Nick Murphy’s cocky intro got on my nerves but I do agree with what he said about Rebecca Hall – that her engagement with a part is so strong that she seems physically transformed on screen from one role to the next.   She’s a fine actress but it’s too early in her career for a film to be designed largely as a showcase for her talents, which this seems to be.  (It’s arguably always too early in someone’s career for that.)   Hall certainly has her moments – especially when Florence is telling the boy Tom (well played by Isaac Hempstead Wright) about the death of her lover in the war – but, for the most part, you’re conscious of her skill rather than drawn to her character.  Dominic West has been on screens plenty in recent months; although he’s good, I’m beginning to get the sense that he’s always a beat behind.  That quality paid great dividends in The Hour; as Fred West in Appropriate Adult, West had the Gloucester accent down pat but he rarely seemed on the character’s wavelength.  As Mallory, he has to spend a lot of time staring in bewilderment about the turn that events are taking; he becomes rather ridiculous without being particularly interesting.  West really can connect, though, with the actress he’s playing opposite – Romola Garai in The Hour, Emily Watson in Appropriate Adult, and now Rebecca Hall:  a pity, given the sexual spark between Hall and West, that their progress to the bedroom is as laboured as Nick Murphy makes it.

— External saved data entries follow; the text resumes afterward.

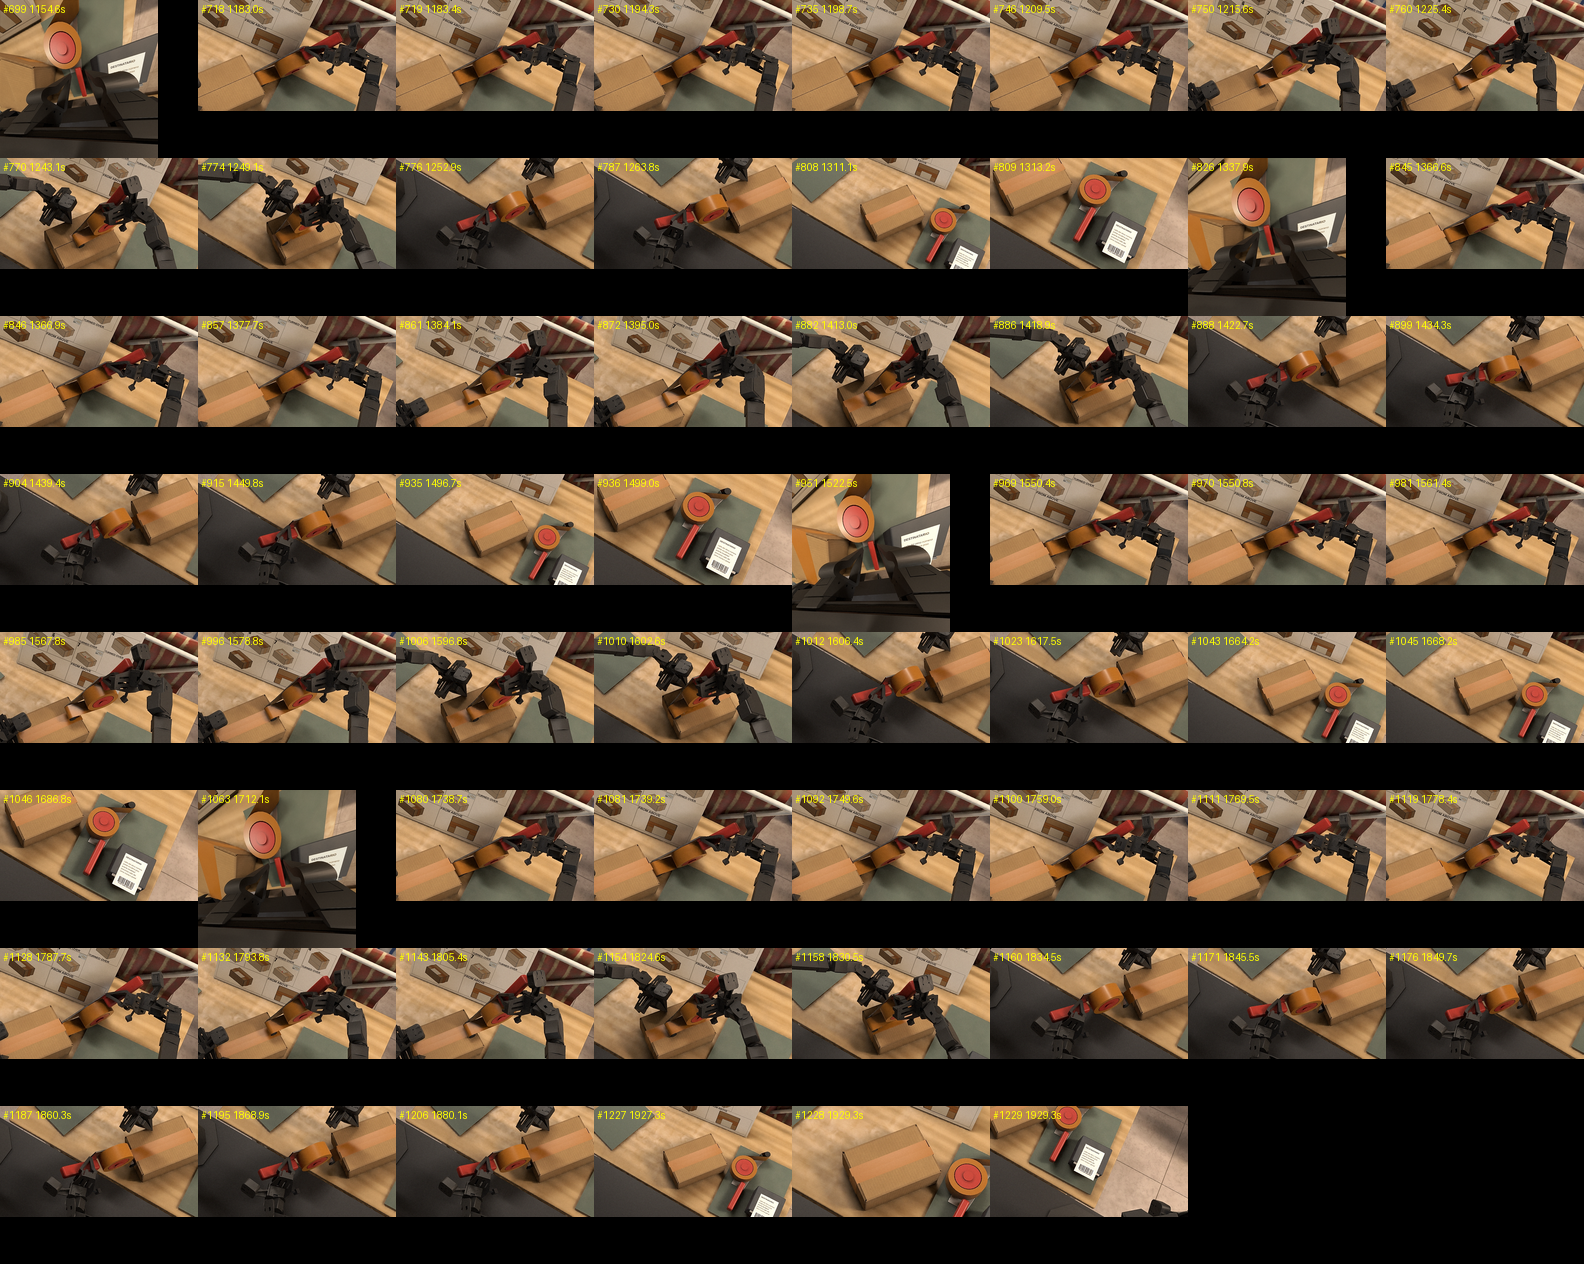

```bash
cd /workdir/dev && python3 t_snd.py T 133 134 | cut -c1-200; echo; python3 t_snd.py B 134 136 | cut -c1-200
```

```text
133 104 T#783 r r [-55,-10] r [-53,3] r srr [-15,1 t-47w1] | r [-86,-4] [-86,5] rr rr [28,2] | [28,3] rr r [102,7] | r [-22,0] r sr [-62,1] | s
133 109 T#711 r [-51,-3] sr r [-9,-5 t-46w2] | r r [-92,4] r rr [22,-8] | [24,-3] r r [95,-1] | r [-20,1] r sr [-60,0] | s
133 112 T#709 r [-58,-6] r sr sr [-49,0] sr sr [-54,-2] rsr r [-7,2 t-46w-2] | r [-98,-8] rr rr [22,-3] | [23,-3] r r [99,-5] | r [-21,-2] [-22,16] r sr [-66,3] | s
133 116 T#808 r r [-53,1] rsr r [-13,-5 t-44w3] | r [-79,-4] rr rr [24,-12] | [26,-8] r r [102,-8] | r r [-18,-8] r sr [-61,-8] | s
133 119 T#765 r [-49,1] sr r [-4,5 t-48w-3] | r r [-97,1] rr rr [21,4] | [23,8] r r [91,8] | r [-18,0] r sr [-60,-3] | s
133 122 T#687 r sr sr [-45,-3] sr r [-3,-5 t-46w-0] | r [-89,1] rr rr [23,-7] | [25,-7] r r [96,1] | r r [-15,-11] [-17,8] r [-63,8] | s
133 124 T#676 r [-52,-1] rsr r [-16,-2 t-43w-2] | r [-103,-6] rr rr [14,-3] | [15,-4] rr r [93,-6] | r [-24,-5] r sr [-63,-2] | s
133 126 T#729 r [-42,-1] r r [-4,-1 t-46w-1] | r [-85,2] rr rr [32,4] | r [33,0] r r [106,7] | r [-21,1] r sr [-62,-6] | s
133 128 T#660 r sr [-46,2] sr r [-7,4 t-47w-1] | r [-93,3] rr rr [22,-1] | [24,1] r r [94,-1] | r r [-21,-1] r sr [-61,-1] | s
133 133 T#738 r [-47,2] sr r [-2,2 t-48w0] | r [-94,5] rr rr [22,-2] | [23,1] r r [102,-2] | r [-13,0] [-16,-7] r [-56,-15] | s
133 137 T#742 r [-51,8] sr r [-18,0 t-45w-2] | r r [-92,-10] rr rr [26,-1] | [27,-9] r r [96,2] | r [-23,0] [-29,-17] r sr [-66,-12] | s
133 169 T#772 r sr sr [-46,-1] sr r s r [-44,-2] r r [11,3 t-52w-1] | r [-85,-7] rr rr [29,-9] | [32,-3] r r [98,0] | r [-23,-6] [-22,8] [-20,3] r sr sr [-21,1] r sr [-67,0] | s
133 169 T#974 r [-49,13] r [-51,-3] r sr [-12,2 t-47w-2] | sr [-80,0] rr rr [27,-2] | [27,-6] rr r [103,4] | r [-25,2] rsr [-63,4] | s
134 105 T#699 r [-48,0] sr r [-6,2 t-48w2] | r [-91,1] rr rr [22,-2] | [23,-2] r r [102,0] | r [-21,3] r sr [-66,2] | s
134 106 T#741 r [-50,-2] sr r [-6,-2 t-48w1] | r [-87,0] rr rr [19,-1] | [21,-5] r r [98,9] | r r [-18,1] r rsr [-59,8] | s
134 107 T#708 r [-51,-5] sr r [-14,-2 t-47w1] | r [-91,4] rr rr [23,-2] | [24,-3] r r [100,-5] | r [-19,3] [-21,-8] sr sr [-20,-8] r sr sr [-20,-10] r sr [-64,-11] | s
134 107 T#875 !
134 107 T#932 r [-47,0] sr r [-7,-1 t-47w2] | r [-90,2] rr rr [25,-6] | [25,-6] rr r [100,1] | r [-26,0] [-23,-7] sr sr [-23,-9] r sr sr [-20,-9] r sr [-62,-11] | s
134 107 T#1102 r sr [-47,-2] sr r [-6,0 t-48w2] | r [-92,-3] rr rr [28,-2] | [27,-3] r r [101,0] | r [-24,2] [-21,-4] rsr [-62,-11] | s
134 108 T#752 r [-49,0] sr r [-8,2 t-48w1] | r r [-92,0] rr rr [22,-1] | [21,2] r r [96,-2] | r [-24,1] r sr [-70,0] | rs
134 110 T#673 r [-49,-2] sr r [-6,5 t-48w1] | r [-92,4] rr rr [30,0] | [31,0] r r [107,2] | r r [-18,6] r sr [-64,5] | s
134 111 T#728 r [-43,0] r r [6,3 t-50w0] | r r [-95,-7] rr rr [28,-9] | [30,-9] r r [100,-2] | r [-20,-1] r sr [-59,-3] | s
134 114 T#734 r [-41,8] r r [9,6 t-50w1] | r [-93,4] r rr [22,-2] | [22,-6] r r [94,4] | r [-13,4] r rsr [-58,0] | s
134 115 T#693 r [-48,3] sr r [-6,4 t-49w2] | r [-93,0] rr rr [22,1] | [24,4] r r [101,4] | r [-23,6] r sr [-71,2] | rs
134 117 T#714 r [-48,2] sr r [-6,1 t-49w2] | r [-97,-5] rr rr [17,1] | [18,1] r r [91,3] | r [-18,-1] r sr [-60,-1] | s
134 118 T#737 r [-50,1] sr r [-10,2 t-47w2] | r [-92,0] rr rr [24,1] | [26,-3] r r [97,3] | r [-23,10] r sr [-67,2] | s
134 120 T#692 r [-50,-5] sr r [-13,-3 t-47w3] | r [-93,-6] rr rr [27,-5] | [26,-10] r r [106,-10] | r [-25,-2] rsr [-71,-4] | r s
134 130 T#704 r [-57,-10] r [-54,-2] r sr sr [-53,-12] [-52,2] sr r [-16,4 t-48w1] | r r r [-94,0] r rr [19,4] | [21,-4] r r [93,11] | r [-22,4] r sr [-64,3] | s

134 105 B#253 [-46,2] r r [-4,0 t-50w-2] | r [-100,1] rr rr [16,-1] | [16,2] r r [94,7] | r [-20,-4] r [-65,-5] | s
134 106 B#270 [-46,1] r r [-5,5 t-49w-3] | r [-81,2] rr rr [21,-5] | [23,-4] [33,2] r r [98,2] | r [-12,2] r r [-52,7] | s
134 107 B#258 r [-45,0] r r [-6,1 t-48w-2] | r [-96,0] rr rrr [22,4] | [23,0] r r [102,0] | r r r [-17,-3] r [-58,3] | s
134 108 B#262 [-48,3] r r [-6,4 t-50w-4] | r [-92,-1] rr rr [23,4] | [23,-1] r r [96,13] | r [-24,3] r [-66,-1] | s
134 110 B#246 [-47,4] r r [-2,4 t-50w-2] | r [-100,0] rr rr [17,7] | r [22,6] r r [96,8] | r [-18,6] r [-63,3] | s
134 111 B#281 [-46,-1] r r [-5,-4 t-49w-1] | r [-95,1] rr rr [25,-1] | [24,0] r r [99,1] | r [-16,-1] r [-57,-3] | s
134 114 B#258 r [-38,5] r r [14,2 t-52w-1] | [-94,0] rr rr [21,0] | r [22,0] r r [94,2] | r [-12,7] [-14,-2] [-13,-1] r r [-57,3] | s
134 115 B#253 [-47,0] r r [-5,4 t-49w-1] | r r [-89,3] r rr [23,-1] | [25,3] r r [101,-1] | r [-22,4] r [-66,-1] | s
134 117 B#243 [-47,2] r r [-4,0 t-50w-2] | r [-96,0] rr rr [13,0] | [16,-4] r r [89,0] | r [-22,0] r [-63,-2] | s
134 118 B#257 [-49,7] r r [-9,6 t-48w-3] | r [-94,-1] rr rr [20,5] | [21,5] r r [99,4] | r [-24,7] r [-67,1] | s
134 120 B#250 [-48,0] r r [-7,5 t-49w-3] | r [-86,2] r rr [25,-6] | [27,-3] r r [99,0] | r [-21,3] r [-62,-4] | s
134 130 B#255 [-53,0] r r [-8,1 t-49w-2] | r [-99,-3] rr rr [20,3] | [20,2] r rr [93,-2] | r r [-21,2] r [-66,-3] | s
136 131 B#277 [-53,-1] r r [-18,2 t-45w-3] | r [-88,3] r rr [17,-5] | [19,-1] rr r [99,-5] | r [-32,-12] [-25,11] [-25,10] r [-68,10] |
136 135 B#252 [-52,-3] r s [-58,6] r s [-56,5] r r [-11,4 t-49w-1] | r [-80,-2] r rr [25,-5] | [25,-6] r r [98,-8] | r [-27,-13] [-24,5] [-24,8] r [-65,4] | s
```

Playing another teacher, Sean Dooley, a reliably excellent television actor, seems overawed by his big screen opportunity:  he just acts intense.  But Joseph Mawle, as a Dolge Orlick-ish handyman at Rookwood, shows how the move from television to cinema can be done:  Mawle’s meant to be merely vile but he has more human reality than anyone else on screen – the one time I jumped was when his character was on the receiving end of a shock.  Imelda Staunton is strong if unexciting as the school matron with a backstory and an occasional tendency (shared by Mallory) to make significant pronouncements like, ‘I don’t think anyone knows the true meaning of loneliness until they’ve been in this place’.  The supernatural elements I experienced watching The Awakening were largely accidental.   I had one of the end seats in Vue7, where the sightline left a lot to be desired.  All the bodies on screen were elongated, so much so that even Imelda Staunton had a Modigliani look.